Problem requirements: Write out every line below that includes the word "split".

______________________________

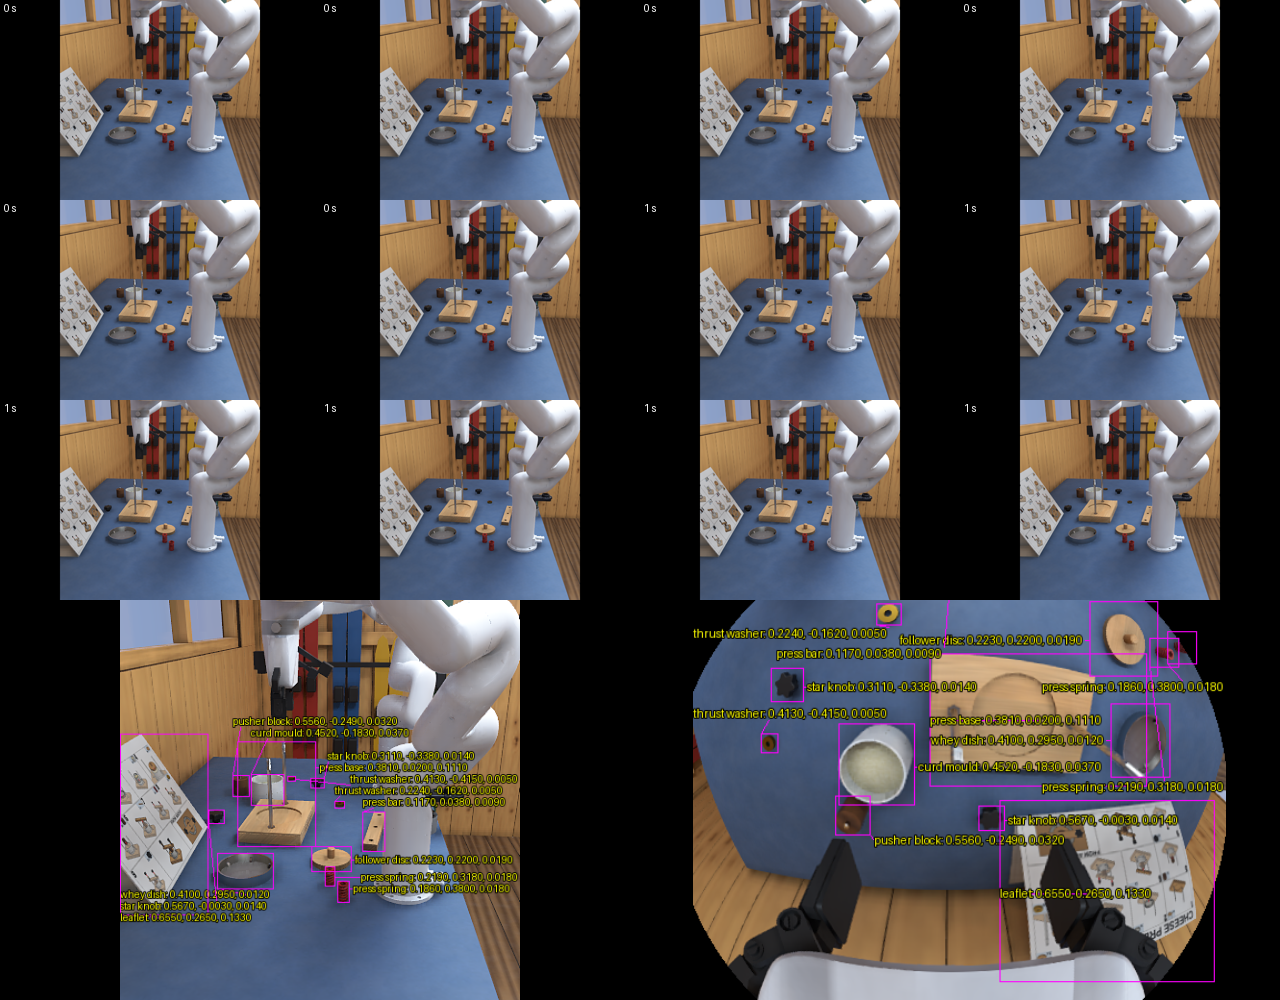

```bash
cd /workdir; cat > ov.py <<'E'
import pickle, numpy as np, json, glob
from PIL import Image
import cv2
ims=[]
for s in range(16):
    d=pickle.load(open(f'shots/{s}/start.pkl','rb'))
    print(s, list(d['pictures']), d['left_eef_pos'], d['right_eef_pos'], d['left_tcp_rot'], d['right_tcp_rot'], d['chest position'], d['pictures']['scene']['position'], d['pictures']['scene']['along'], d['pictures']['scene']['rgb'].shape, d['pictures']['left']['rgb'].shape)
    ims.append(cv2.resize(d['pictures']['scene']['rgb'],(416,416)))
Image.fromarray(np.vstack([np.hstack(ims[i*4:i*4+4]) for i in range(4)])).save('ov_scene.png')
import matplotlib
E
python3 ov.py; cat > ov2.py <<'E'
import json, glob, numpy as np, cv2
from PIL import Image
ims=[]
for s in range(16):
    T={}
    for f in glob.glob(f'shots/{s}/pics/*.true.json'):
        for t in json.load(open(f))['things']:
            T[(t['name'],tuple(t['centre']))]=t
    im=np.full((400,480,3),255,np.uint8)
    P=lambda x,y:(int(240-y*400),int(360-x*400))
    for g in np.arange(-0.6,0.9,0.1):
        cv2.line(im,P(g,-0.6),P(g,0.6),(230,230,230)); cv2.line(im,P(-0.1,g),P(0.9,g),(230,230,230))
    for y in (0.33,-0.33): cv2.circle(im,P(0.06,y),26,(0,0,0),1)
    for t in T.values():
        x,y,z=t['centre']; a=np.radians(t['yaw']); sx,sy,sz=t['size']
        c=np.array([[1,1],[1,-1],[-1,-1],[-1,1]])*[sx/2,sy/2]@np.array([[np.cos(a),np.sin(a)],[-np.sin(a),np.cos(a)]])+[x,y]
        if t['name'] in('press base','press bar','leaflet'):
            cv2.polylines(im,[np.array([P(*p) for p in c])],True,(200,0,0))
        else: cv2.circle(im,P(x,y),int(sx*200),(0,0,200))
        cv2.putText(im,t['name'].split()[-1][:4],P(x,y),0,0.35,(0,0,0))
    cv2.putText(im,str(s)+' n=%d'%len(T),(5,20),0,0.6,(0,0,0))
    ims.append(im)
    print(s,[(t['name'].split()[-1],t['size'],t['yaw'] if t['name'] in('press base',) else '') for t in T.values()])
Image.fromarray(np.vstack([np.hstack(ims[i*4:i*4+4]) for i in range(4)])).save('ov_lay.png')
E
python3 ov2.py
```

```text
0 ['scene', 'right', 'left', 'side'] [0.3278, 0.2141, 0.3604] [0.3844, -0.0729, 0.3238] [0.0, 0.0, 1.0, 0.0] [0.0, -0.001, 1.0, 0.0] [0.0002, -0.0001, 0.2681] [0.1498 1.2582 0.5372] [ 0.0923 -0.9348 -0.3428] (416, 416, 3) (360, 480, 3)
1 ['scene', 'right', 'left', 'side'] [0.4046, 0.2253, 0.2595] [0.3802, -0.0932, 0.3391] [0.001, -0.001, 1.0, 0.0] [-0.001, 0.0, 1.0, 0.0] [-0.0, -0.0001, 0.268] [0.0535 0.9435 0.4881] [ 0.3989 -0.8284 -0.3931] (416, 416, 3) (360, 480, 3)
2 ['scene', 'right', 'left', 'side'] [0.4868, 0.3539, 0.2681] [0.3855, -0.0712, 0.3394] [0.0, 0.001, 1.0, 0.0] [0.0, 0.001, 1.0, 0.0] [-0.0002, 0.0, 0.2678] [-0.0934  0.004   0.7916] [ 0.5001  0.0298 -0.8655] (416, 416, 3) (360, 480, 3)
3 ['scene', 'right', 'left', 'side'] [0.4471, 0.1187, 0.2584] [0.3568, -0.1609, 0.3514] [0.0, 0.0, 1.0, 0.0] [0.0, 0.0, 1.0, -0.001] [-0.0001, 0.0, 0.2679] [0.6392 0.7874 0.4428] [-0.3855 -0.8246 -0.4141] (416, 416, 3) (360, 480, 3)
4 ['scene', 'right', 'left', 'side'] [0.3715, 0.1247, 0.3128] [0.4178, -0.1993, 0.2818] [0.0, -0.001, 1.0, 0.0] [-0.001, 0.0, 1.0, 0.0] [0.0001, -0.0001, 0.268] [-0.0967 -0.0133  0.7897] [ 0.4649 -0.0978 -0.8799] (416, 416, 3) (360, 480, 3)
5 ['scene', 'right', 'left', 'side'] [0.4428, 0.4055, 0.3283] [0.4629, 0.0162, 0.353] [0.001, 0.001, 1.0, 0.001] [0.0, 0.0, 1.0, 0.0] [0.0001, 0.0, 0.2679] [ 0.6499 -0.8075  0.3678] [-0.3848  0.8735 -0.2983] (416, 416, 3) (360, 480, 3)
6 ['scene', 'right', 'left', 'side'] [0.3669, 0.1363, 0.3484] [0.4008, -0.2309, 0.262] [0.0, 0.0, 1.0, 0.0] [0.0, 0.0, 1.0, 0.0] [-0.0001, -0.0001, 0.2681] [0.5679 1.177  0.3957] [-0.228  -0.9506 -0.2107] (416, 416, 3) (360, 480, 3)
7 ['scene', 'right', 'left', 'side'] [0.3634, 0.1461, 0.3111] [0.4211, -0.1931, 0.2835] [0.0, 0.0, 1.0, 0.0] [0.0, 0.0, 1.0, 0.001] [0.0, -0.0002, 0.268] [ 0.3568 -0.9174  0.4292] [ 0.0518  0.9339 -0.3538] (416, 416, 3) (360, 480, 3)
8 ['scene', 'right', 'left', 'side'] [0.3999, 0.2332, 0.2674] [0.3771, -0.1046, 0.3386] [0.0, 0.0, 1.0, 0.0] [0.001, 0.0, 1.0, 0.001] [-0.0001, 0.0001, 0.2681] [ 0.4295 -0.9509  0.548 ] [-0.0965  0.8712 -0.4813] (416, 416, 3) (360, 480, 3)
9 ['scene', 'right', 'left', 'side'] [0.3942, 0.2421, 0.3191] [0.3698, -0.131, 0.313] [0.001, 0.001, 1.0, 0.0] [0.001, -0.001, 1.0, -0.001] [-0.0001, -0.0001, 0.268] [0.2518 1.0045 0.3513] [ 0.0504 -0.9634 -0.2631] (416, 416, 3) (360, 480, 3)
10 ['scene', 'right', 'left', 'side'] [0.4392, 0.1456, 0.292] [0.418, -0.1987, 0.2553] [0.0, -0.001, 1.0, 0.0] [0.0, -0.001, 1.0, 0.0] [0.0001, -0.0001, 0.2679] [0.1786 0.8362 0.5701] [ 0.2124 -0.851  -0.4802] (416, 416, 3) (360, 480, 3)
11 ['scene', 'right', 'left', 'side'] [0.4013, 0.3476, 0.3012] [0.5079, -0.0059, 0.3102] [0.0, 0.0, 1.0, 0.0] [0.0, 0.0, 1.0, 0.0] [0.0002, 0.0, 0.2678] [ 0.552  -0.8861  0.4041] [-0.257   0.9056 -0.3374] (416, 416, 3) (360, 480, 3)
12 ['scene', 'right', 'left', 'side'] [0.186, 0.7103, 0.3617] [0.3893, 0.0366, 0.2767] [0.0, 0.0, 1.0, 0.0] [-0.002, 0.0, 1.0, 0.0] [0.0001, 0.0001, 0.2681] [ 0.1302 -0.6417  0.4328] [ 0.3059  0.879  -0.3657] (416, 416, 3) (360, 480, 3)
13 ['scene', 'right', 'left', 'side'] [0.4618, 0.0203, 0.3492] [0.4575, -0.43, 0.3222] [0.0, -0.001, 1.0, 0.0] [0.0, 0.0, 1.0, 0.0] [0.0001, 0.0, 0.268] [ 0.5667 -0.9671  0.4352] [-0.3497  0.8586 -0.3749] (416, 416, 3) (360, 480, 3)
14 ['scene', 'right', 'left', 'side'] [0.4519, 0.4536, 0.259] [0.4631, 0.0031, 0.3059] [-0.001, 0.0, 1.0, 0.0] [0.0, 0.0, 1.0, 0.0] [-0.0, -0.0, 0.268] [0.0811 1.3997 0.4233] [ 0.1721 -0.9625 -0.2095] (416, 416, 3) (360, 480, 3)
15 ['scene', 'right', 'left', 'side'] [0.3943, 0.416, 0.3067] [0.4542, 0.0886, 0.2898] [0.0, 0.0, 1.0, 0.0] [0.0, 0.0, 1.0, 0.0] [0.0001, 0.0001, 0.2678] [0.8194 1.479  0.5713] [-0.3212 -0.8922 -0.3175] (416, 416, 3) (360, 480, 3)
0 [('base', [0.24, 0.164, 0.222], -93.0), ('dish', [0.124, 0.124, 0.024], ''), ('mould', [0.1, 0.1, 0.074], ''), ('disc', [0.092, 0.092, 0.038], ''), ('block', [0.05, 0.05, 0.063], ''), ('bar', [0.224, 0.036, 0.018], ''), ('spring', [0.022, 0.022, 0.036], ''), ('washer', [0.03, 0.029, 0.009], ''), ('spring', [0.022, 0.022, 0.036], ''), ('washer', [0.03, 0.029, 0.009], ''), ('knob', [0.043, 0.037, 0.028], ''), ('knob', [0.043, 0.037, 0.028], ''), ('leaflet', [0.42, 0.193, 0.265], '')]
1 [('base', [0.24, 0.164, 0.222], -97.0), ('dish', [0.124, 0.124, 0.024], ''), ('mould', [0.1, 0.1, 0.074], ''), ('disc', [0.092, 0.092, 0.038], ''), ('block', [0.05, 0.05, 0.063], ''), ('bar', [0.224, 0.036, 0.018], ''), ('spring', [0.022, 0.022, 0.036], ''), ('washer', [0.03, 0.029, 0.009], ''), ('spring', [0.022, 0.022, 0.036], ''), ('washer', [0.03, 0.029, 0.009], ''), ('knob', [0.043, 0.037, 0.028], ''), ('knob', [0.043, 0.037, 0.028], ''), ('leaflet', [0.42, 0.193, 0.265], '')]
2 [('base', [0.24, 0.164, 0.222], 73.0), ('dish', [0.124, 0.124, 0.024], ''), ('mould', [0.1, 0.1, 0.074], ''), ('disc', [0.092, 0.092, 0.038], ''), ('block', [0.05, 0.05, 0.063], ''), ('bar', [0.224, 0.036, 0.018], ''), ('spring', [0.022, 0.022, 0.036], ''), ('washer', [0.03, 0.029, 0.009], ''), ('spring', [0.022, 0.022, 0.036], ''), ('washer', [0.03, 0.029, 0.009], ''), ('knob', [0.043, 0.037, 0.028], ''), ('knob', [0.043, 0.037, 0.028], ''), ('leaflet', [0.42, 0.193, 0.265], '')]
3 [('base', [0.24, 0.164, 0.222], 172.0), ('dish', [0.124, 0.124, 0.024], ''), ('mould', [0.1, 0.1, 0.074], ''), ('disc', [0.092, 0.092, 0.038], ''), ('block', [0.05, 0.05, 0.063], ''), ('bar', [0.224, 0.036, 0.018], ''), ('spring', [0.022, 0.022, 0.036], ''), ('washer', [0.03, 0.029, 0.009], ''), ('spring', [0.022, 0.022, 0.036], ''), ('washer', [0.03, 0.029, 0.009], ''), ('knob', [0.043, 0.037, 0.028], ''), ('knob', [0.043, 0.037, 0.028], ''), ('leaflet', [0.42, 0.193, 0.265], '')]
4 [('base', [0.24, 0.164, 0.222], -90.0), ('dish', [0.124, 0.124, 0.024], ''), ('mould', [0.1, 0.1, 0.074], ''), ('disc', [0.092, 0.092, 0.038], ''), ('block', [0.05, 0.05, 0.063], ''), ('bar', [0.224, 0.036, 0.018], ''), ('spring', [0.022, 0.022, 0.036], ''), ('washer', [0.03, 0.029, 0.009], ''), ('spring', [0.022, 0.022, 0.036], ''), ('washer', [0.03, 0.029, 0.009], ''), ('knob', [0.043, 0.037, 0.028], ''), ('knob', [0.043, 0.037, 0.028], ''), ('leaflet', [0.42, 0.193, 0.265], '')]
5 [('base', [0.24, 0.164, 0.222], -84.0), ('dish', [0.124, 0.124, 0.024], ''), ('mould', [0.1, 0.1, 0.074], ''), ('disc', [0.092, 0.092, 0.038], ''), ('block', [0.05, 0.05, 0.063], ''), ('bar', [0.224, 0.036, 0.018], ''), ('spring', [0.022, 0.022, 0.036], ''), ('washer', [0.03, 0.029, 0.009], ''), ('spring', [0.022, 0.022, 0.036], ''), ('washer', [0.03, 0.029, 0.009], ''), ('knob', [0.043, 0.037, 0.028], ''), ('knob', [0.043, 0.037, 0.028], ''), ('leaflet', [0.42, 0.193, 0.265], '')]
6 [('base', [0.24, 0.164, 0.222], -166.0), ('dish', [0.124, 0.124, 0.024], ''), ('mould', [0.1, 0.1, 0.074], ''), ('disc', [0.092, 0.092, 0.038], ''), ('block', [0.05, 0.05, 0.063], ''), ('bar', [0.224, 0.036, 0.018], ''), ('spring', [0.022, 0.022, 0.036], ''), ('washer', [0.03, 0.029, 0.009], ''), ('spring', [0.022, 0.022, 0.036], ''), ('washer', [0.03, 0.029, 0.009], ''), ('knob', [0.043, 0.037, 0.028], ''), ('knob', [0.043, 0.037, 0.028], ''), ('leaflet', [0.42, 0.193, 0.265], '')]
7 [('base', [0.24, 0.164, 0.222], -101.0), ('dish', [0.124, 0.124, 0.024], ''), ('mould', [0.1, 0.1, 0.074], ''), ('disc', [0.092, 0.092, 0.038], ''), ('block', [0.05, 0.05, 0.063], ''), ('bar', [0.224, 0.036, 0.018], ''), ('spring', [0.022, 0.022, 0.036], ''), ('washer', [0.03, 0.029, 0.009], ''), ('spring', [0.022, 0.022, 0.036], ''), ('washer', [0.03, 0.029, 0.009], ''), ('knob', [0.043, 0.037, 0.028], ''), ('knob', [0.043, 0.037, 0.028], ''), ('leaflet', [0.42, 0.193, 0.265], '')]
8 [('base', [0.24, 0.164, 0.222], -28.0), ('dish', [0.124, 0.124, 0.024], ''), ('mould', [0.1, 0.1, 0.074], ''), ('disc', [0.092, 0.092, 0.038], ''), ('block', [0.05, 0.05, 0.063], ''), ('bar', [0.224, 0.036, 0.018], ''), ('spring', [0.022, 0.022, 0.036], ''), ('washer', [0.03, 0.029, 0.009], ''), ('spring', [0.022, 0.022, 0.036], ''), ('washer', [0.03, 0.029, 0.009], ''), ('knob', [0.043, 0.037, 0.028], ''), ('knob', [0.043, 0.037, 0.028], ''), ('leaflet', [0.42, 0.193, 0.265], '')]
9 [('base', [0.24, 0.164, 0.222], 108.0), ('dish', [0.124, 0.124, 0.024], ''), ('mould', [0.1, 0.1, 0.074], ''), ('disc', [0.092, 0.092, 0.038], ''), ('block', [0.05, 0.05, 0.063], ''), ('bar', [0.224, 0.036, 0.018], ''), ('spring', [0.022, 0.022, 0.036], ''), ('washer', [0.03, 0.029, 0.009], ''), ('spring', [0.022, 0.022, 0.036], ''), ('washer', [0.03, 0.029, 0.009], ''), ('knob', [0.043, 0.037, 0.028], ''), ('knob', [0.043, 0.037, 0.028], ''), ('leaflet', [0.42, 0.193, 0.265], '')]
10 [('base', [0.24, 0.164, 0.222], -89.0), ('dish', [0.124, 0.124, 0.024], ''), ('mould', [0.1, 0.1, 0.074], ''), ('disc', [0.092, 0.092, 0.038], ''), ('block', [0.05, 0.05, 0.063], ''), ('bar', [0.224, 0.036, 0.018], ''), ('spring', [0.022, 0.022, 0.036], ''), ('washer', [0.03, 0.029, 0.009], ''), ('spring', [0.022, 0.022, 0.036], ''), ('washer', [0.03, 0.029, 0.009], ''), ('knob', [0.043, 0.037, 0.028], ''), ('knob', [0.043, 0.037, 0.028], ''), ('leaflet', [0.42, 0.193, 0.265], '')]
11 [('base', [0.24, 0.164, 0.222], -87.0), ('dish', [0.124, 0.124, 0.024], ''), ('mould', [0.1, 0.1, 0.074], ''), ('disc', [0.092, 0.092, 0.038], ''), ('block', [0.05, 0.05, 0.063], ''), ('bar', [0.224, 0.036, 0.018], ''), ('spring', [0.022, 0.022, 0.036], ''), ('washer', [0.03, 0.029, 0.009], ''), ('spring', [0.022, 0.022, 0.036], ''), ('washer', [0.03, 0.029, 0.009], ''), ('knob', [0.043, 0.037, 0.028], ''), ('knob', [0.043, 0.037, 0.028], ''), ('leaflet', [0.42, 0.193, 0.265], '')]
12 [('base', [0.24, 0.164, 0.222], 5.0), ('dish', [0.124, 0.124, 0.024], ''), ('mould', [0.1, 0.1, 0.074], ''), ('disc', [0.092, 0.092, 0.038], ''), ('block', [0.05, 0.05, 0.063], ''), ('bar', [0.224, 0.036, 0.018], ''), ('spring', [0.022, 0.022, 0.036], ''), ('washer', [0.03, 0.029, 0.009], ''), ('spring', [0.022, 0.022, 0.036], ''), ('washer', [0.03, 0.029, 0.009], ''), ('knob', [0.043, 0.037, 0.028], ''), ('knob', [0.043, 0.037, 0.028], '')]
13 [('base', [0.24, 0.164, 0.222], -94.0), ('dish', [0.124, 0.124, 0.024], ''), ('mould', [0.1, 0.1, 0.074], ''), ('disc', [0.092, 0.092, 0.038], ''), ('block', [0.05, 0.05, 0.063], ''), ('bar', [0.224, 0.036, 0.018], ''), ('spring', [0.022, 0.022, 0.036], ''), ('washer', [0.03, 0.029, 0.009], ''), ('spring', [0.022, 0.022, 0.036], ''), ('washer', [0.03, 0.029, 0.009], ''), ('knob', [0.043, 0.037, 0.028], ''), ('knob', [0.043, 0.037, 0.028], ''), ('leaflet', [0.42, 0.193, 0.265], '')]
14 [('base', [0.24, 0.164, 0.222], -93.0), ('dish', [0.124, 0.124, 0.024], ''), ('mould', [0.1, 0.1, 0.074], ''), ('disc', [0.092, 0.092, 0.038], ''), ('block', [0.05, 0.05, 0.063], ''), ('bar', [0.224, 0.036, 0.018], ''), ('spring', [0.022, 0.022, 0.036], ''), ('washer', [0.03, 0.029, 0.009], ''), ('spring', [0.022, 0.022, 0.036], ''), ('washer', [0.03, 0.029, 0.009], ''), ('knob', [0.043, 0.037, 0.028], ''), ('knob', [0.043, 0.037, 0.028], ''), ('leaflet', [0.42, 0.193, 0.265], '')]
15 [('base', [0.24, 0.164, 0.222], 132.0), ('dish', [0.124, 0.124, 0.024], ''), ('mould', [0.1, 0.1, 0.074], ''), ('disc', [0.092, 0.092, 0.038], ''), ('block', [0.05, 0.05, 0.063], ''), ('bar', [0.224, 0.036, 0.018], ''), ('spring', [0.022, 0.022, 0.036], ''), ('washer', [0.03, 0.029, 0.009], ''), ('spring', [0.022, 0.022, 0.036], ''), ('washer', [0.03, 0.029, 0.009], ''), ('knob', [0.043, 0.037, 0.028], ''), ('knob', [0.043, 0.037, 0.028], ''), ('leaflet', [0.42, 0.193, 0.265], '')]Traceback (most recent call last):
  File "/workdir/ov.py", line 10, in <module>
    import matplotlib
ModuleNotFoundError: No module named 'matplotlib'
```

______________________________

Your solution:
        cv2.putText(im,t['name'].split()[-1][:4],P(x,y),0,0.35,(0,0,0))
    print(s,[(t['name'].split()[-1],t['size'],t['yaw'] if t['name'] in('press base',) else '') for t in T.values()])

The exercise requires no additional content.